Experts believe that U.S.-China negotiations are likely to remain in a stalemate, with repeated declarations of political victory without substantive structural change. Ji Mansoo, a research fellow at the Korea Institute of Finance, stated, "China has become a country that possesses everything from labor-intensive industries to advanced scientific and technological innovation capabilities through long-term industrialization and economic growth. Especially in new industries, China is creating new markets and dominating global supply chains, as seen in sectors like solar power, wind power, drones, electric vehicles, and batteries. This is leading to the concurrent growth of markets and industries."

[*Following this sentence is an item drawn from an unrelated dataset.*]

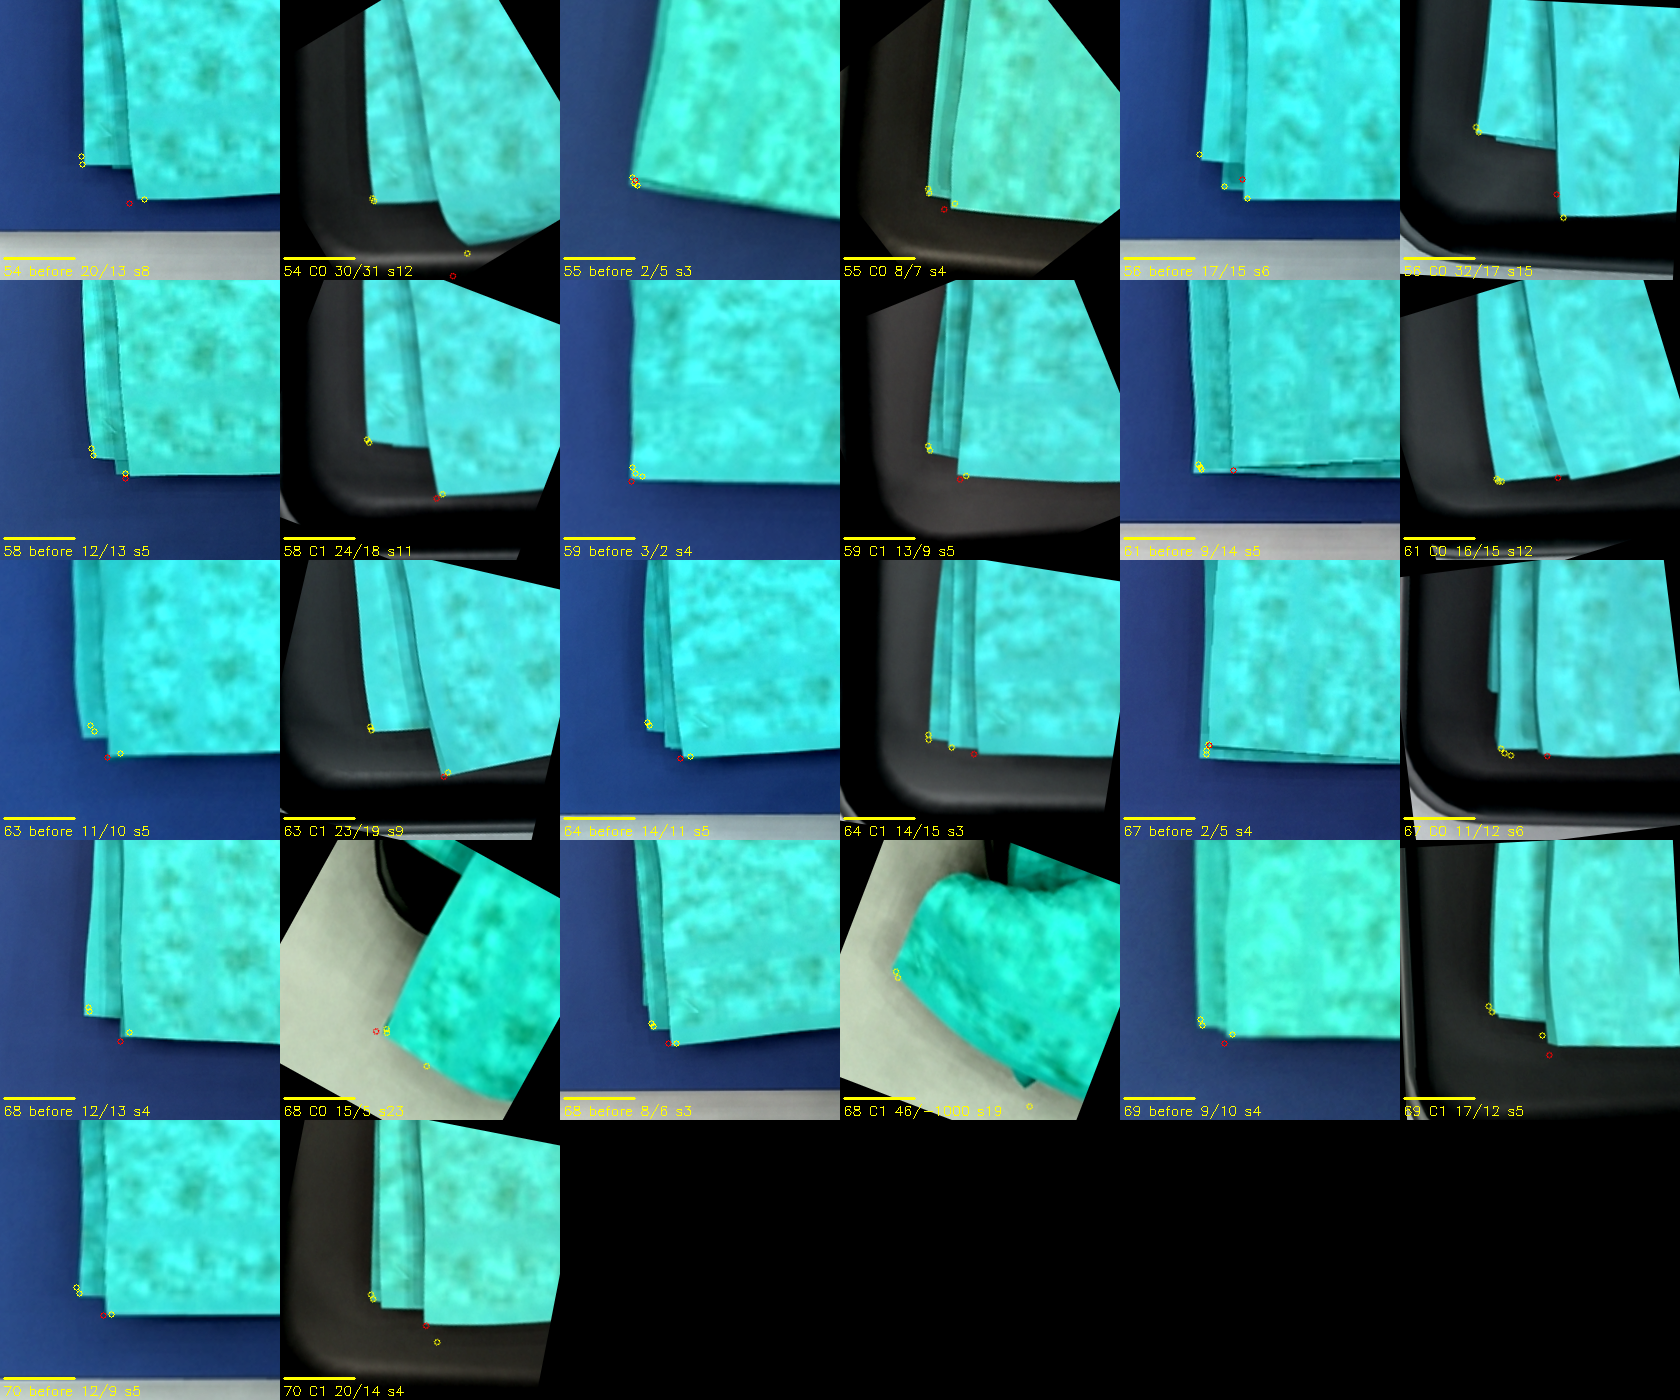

He emphasized, "The areas where the United States must maintain its lead are financial competitiveness, the dollar system, scientific and technological innovation, the stability provided by its higher education system, and overwhelming military power," adding, "Ultimately, the U.S. and China will enter an era of sharing leadership while pursuing two different paths."


Korea’s Response: Restoring Multilateralism and Industrial Transition

Other countries’ responses are largely divided into two approaches. The European Union, Japan, and South Korea have chosen to adapt to U.S. tariff policies and minimize damage through negotiations. In contrast, Brazil and India have formed a clear axis of opposition. Canada and Mexico, the United States’ largest trading partners, are bound by the United States-Mexico-Canada Agreement (USMCA), but their decisions remain inconsistent due to the interests of U.S. companies operating in their countries.


South Korea, with its high export dependence and deep ties to both the U.S. and China, is inevitably vulnerable to shocks. Experts suggest that restoring the functions of the WTO, strengthening multilateral frameworks such as the Asia-Pacific Economic Cooperation (APEC), Regional Comprehensive Economic Partnership (RCEP), and Comprehensive and Progressive Agreement for Trans-Pacific Partnership (CPTPP), transitioning materials, components, and equipment (so-called "Sobu-jang") to future-oriented forms, and adopting a Europe-centered diplomatic and security strategy are key solutions.


The problem lies in domestic policy capabilities. The current "fund and guarantee-centered financialized industrial policy" is insufficient to respond to global tariff shocks. A comprehensive approach mobilizing both the public and private sectors to resolve specific bottlenecks is urgently needed. National tasks such as carbon neutrality, new industries, and supply chain stability cannot be addressed solely through fund creation or tax incentives.


Research fellow Ji stated, "We cannot return to the 1960s-style industrial policy of fostering all industries as we know them," adding, "It is necessary to identify bottlenecks or socially essential tasks that must be addressed and have the government and companies work together to solve them technologically. For massive challenges like the low-carbon transition, we should not simply push forward with funds or tax incentives, but instead, work together to find practical technological solutions."